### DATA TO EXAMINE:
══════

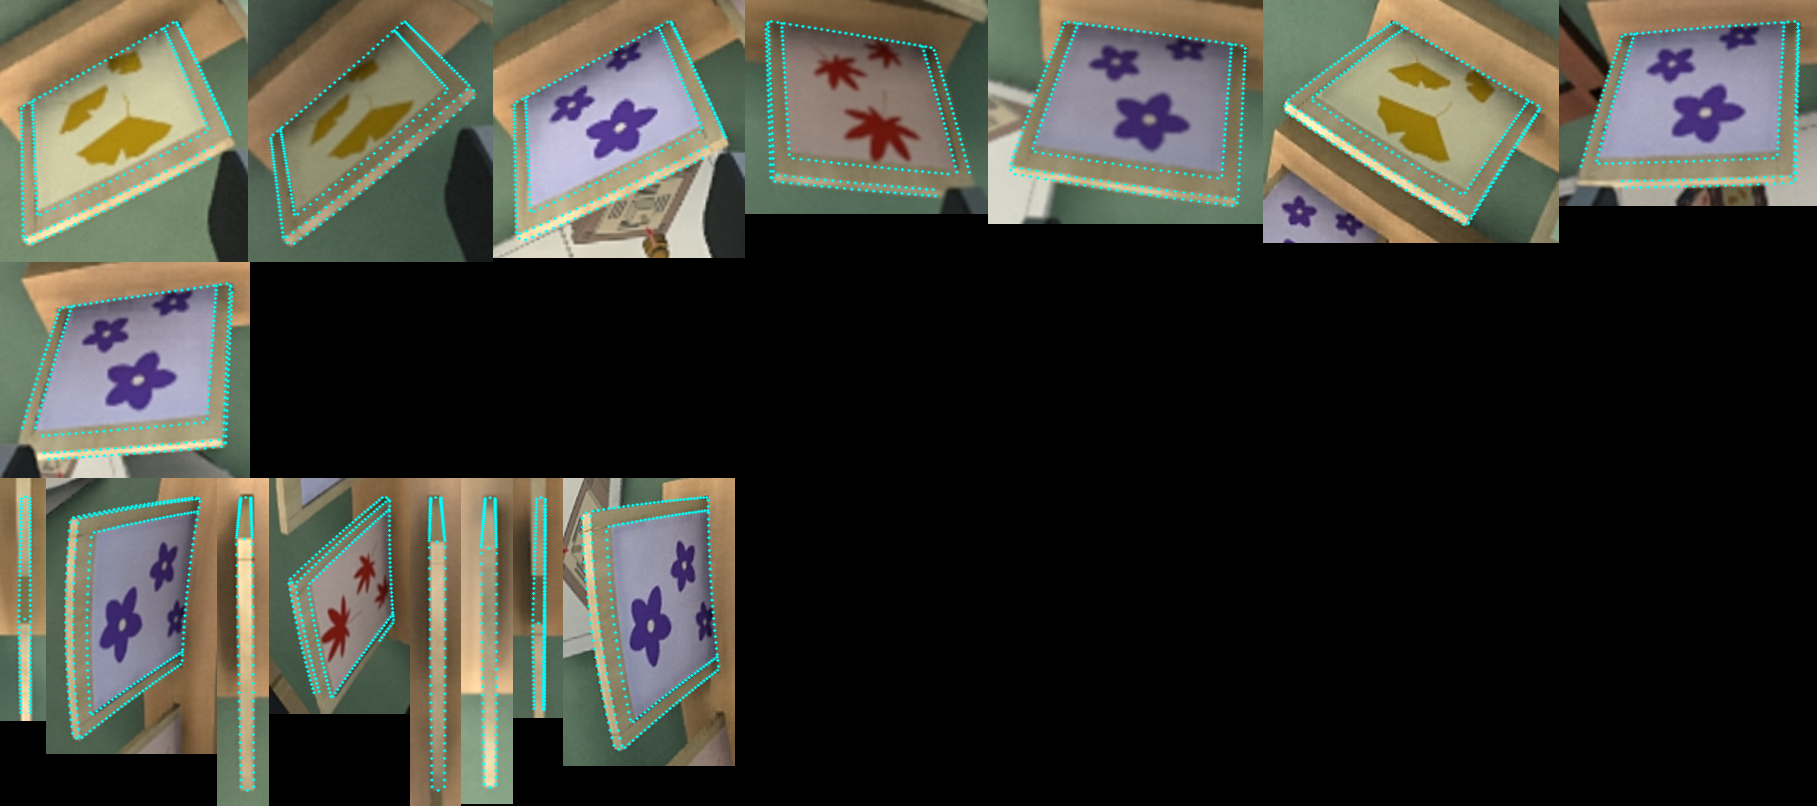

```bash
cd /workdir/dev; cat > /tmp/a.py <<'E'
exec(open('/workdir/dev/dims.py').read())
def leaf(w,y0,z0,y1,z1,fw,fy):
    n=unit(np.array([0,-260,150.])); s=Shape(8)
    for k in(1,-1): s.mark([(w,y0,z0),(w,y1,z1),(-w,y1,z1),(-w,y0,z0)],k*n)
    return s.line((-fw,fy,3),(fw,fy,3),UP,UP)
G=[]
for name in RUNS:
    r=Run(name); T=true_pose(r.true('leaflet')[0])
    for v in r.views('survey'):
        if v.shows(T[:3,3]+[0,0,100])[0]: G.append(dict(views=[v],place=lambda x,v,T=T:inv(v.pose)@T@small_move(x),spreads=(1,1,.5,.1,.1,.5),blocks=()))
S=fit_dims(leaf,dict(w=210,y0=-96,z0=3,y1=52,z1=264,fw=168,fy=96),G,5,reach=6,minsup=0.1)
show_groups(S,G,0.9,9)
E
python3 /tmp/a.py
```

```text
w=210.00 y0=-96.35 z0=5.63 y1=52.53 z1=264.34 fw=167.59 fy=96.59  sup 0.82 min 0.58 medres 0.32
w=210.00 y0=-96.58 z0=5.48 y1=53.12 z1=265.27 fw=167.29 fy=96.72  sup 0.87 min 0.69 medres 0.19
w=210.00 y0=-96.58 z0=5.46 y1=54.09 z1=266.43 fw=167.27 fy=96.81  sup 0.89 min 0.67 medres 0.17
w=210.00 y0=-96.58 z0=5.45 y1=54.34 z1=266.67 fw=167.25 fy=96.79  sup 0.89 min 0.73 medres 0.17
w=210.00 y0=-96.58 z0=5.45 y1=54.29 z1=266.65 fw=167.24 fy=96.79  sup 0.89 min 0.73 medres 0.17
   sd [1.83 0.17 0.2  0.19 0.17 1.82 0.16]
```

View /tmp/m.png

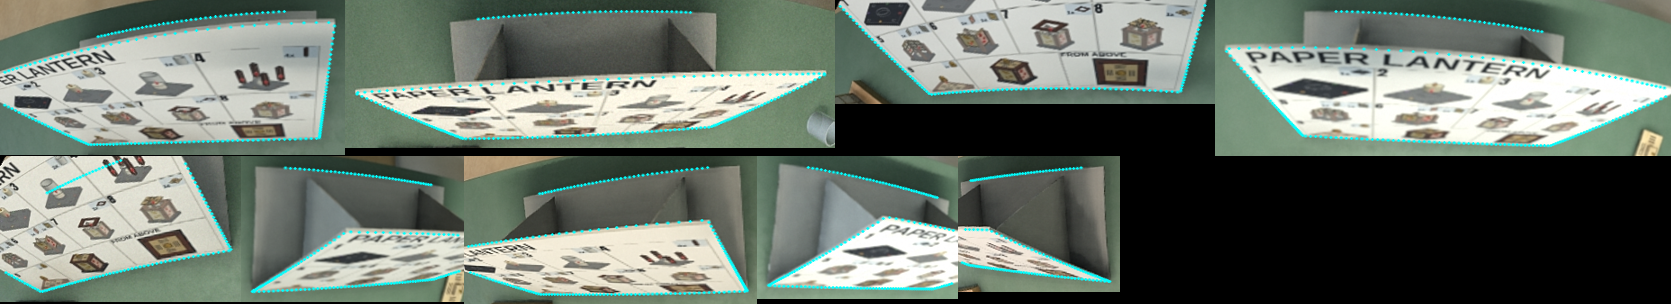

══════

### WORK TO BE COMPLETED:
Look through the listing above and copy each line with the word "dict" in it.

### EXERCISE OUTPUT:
        if v.shows(T[:3,3]+[0,0,100])[0]: G.append(dict(views=[v],place=lambda x,v,T=T:inv(v.pose)@T@small_move(x),spreads=(1,1,.5,.1,.1,.5),blocks=()))
S=fit_dims(leaf,dict(w=210,y0=-96,z0=3,y1=52,z1=264,fw=168,fy=96),G,5,reach=6,minsup=0.1)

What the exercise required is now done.